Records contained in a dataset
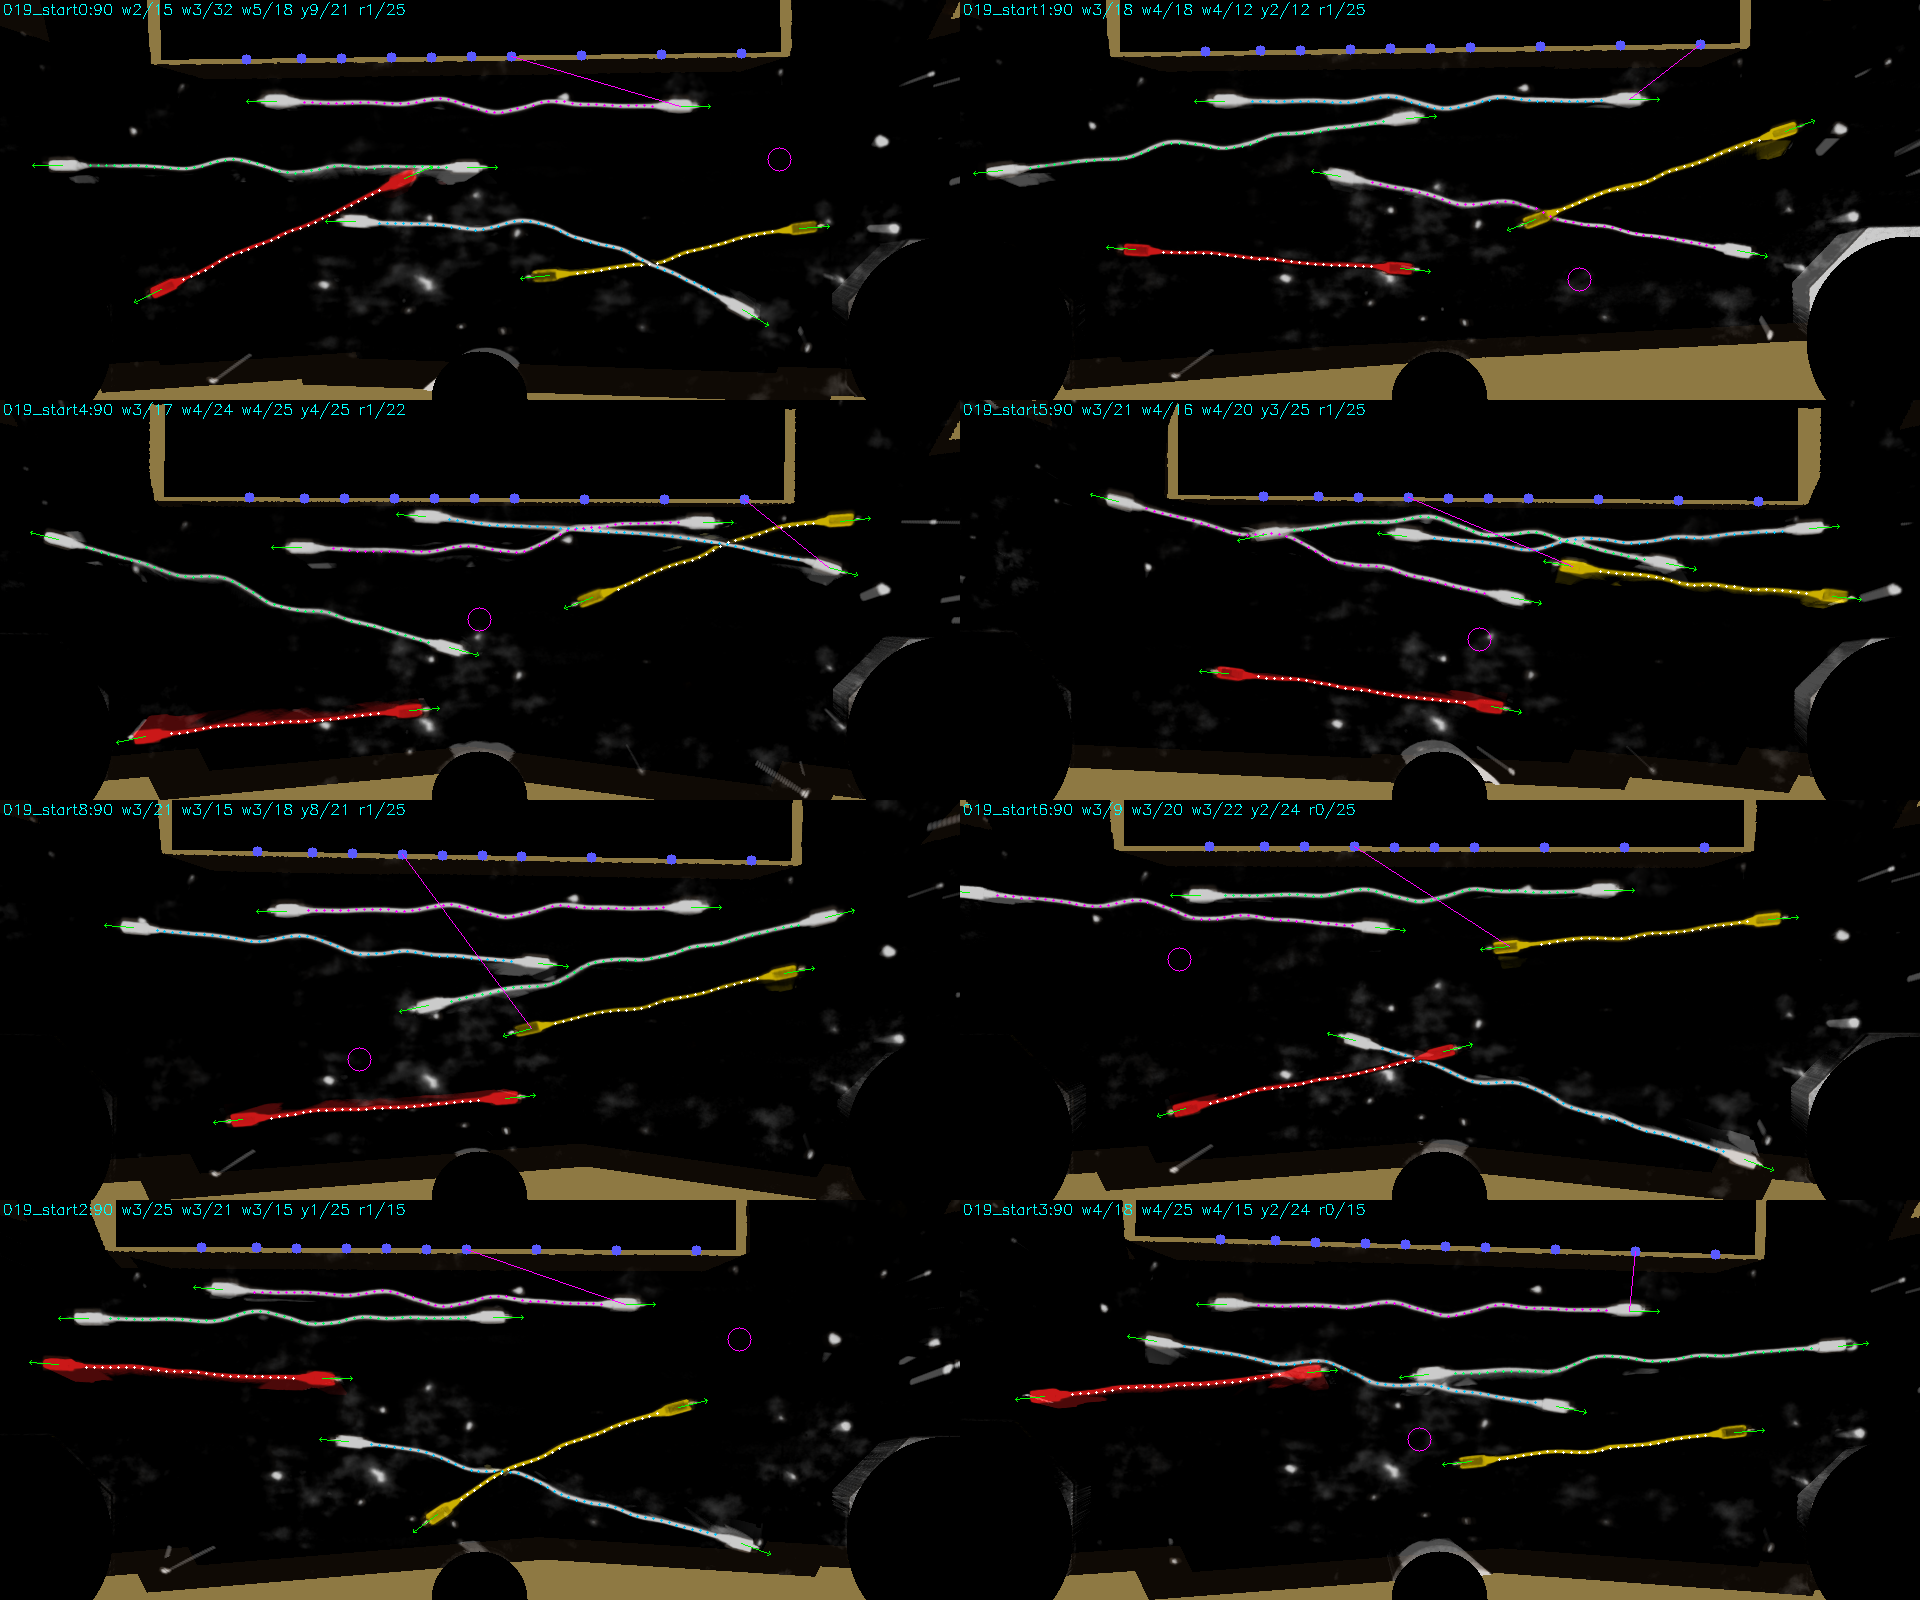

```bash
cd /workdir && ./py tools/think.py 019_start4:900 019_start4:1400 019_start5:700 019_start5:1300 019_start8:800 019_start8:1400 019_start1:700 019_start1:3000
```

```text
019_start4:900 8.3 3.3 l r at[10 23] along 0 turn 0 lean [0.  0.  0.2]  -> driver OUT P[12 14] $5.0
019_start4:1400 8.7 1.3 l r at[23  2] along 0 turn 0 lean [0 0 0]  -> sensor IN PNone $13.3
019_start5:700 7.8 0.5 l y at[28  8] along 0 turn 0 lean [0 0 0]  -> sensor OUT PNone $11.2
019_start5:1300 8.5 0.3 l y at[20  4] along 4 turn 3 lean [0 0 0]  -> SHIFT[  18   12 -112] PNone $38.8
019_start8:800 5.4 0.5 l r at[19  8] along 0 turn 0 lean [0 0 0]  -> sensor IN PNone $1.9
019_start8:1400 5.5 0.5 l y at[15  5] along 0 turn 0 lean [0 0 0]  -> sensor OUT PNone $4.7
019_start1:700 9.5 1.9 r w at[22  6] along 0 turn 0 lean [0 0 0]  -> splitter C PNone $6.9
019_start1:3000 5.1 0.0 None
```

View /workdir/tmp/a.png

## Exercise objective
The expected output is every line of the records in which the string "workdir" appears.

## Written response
cd /workdir && ./py tools/think.py 019_start4:900 019_start4:1400 019_start5:700 019_start5:1300 019_start8:800 019_start8:1400 019_start1:700 019_start1:3000
View /workdir/tmp/a.png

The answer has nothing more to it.